Palavras-chave:língualíngua,espaço de enunciaçãoespaço de enunciação,mídias digitaismídias digitais.
Abstract: From discussions in the subject Language Policies, we can think about how technologies play an increasingly active role in the daily life of the human being. For this reason, we ask: how can languages teaching be part of this technological process? To think about it, we analyzed the subject Linguistics I: Introduction to the Science of Language, carried out online in the Moodle system, provided by Centro de Aprendizagem em Rede (CEAR) at Universidade Estadual de Goiás, and on Facebook. We understand, therefore, that from diverse methodologies it is possible to take advantage of the tools that Moodle and Facebook have. How to use this technology? For this, it is necessary to consider the subjects (teacher and student) in a relationship with the language so that the production of knowledge occurs, making social media and virtual learning environments tools that help the teacher of Language in the interaction with and among their students. This occurs in two instances: in the first, by the discussion of the subject on Linguistics and, in the second, by the dynamics of enabling another look at how the student, when he becomes a teacher, can have these tools as teaching and learning methodologies. Thus, in the enunciation space of the closed group on Facebook, what is considered are the social practices of language, for a greater knowledge about the tools of this social media, before the specific activities of teaching of the distance subject in Moodle, which is still in process of learning by the student. This anables us to understand, therefore, a plasticity of the language, in the way how it is shaped, allowing the subjects to find meaning in this space when enunciating in a more specific and effective way.
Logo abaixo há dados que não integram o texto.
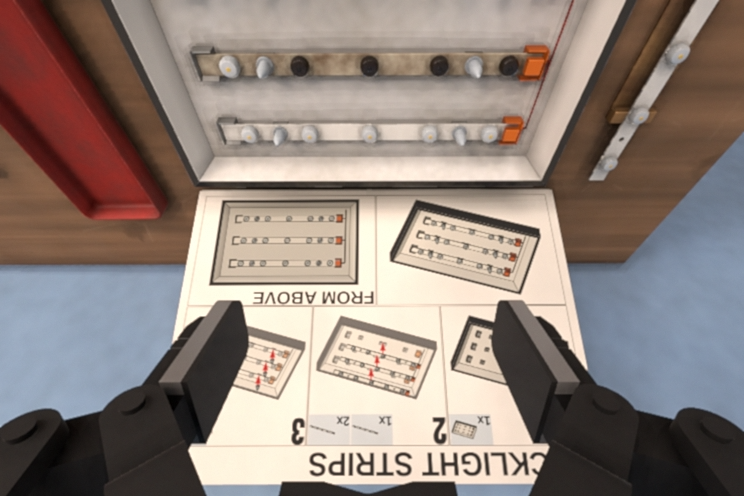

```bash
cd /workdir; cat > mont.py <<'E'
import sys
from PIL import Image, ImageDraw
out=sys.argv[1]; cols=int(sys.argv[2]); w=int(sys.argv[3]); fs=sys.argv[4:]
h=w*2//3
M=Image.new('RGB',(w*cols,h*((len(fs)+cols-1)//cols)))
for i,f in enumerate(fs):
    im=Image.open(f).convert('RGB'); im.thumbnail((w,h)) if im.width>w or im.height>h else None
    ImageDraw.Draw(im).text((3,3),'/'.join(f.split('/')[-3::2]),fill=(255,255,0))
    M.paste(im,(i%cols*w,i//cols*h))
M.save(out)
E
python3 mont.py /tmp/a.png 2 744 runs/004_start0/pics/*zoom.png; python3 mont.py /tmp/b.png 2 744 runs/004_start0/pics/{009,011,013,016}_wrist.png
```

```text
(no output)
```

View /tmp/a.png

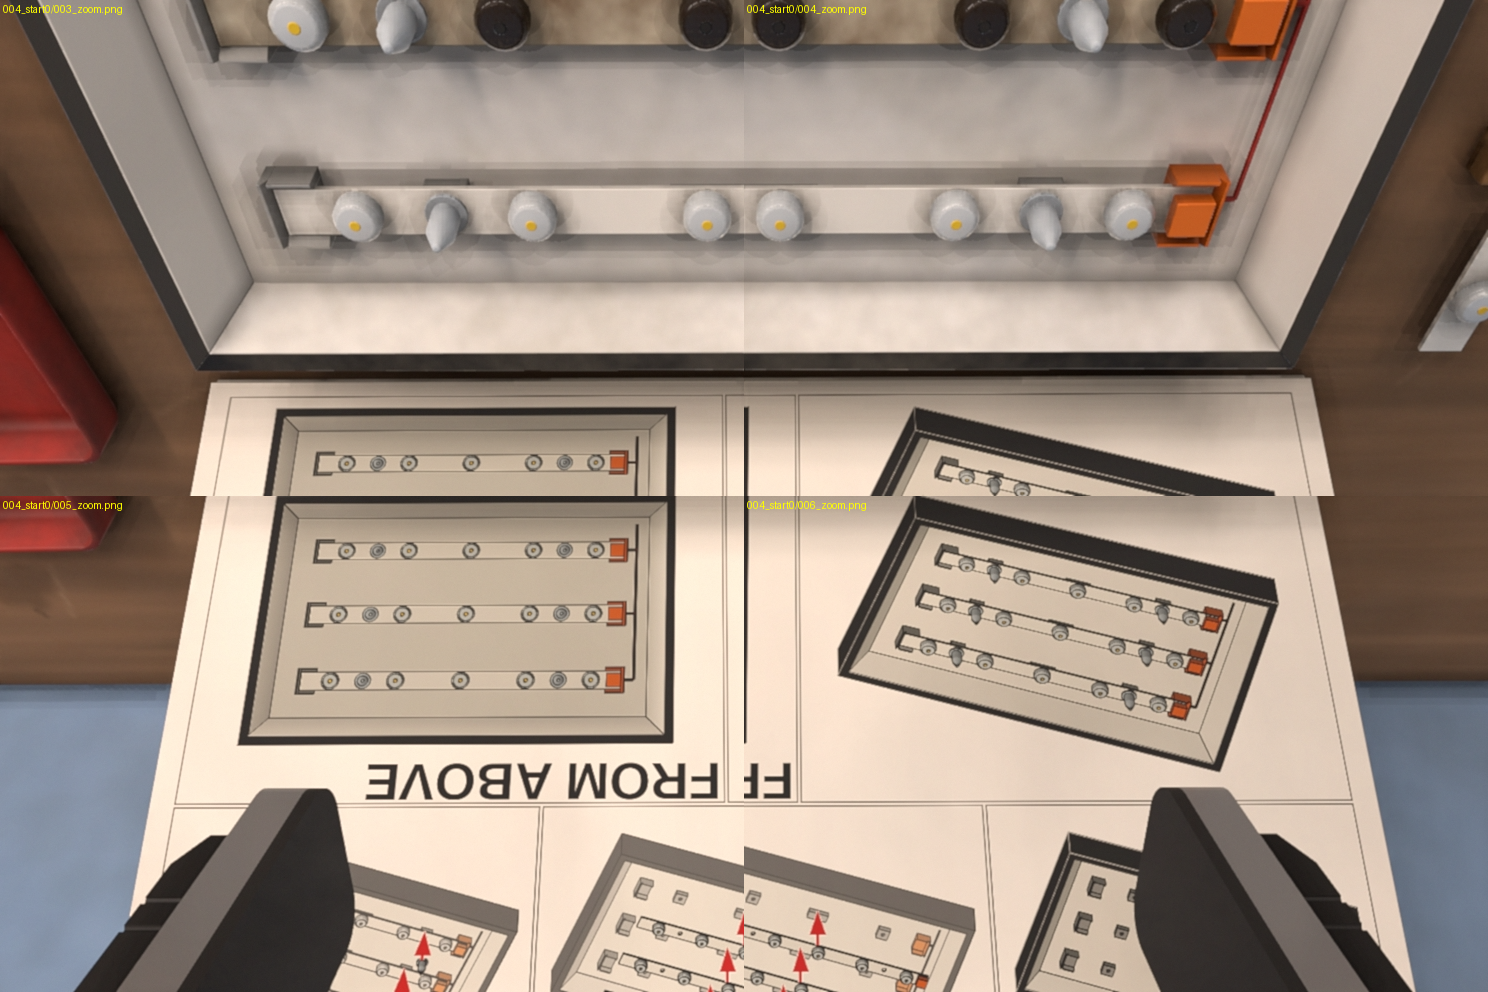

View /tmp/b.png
Keywords: language, enunciation space, digital media.
Linguística e Tecnologia
ESPAÇOS DE ENUNCIAÇÃO NO FACEBOOK E NO SISTEMA CEAR: CONSTITUIÇÃO DE SUJEITOS E DE SENTIDOS
ENUNCIATION SPACES ON FACEBOOK AND IN THE CEAR SYSTEM: CONSTITUTION OF SUBJECTS AND SENSES
Recepção: 06 Fevereiro 2017
Aprovação: 16 Março 2017
Este trabalho resulta das discussões desenvolvidas durante a disciplina Políticas de Línguas, realizada no primeiro semestre de 2016 no Programa de Pós-graduação em Linguística da Universidade do Estado de Mato Grosso (UNEMAT). Ao discutir, através de seminários, sobre as políticas de línguas na atualidade, debateu-se sobre como a tecnologia faz parte desse processo de constituição dos sujeitos no ensino de línguas, seja na língua portuguesa, seja na língua inglesa.
Durante as discussões foi possível compreender o uso das mídias digitais como algo que já vem sendo desenvolvido, mas não em estado acabado, como a própria tecnologia. Segundo Barton e Lee (2015, p. 12), a “[...] tecnologia faz parte das experiências vividas pelas pessoas em todos os contextos, desde engajar-se numa infinidade de sites de redes sociais com amigos, até o trabalho, o estudo ou a participação na vida familiar”. Com isso, os autores nos mostram que, devido à popularidade das tecnologias, a maioria da sociedade hoje faz parte de redes sociais eletrônicas. Sendo assim, é possível compreender o porquê devemos pensar no ensino de línguas através das tecnologias.
Assim, quando falamos em tecnologias, o que é posto em funcionamento é a noção de que os meios de comunicação têm criado novos meios de relação entre sujeitos e sentidos, pois, percebemos que há “[...] novas formas de interação, e atividades cotidianas são transformadas numa paisagem semiótica que se move rapidamente. Novas mídias fornecem diferentes relações entre pessoas e tecnologias, dando origem a novas potencialidades” (BARTON, 2015, p. 30, grifo dos autores).
Essas potencialidades dizem respeito também ao ensino. Estudar no sistema online pode ressignificar práticas de ensino que atinjam os discentes através de um outro espaço de enunciação. Para Guimarães (2003, p. 47), “[...] as línguas funcionam segundo o modo de distribuição de seus falantes”, pois falantes e línguas se constituem mutuamente, não há como definir língua sem pensar no sujeito que a fala. Por isso, o autor coloca as línguas como objetos históricos e não abstratos. Nessa relação, pensar a materialidade digital constitui pensar em sujeitos em determinadas condições, e pensar no meio digital como um outro espaço de enunciação no qual o sujeito identifica-se.
Tomamos a partir desse conceito o espaço virtual para o ensino-aprendizagem. Conforme Guimarães (2003), pensar o espaço virtual como espaço de enunciação permite que compreendamos como as relações de ensino e aprendizagem se constituem nesse ambiente e produzem efeitos tanto nos professores quanto nos alunos.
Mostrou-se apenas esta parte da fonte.